Pub Date: March 1st, 1994
Publisher: Simon & Schuster

Seasoned science writer Thompson (The Washington Post, Medical News Network) charts the course of the first successful human experiment in gene therapy, begun in 1990. And what a complex course that has been. The prize went to NIH scientist W. French Anderson (now at USC) and colleagues who devised a treatment for ADA deficiency, a rare hereditary disease that gradually destroys the immune system because of the lack of an enzyme to remove toxic waste products from immune cells. Anderson had dreamed of gene therapy long before it was fashionable -- indeed, he was dismissed as a lightweight. Here, Thompson tells all, alternating biographies of the principal players and patients with an explanation of the science of splicing genes. The result is sometimes mechanical -- as though the chapters were written independently -- but, overall, a warts-and-all picture of ambition and competition emerges that includes the detailed story of the rise and fall of Marty Cline.

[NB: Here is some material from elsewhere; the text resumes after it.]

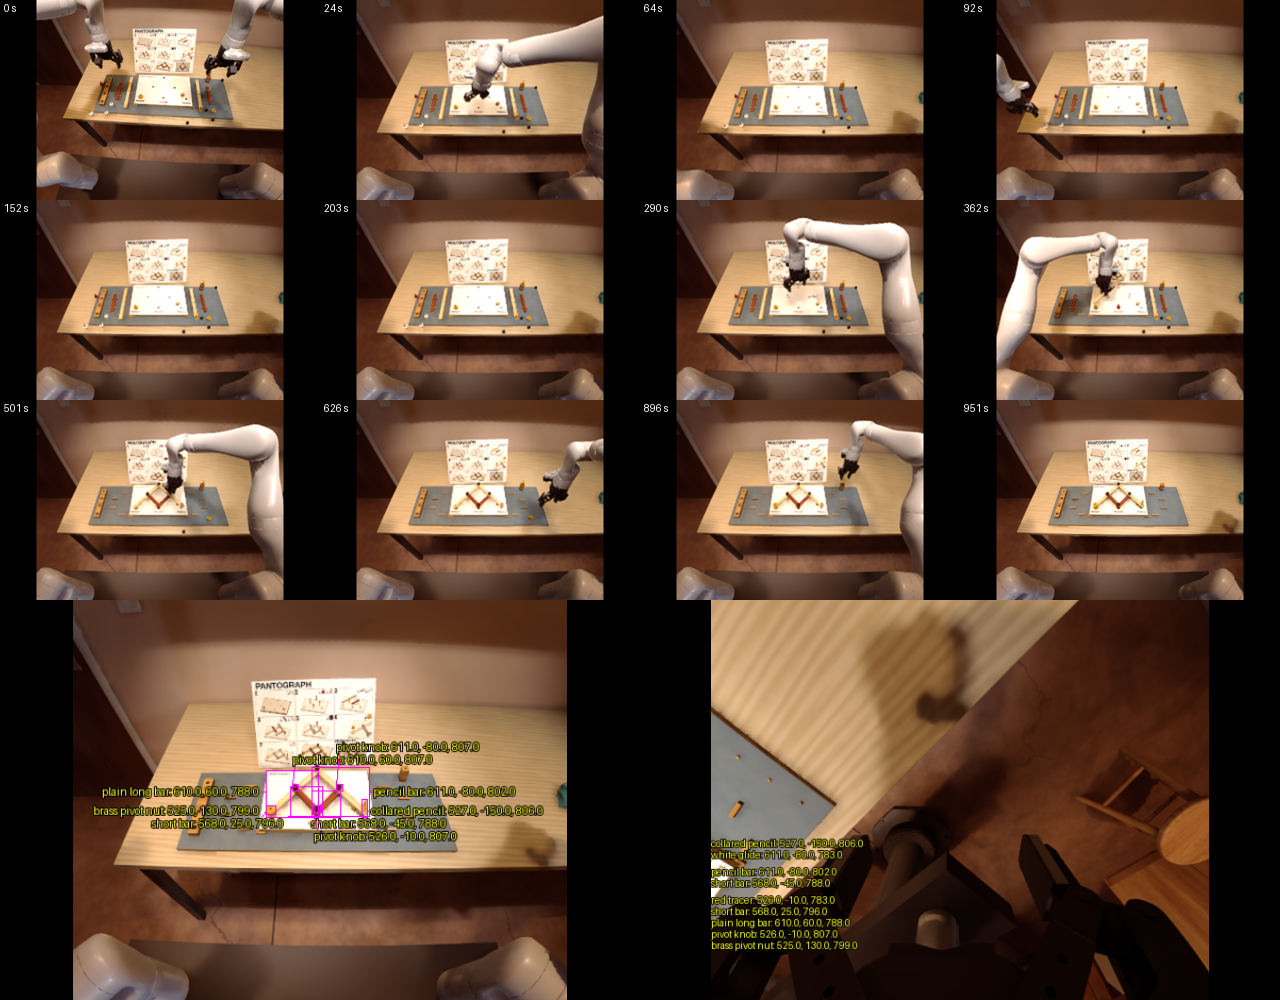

He was the brilliant UCLA investigator who violated all the rules by going abroad to try gene therapy on two thalassemia patients. When word got out (leaked by Anderson, it seems), Cline was fired, lost his grants, and essentially got out of the business. Today gene therapy has been well and truly launched with improvements in techniques and applications to cancer and hereditary disease. Creditably, Thompson elaborates on the problems and politics while also neatly outlining the genealogies of science: who studied in whose lab forging the networks (and rivalries) that are par for the course in science.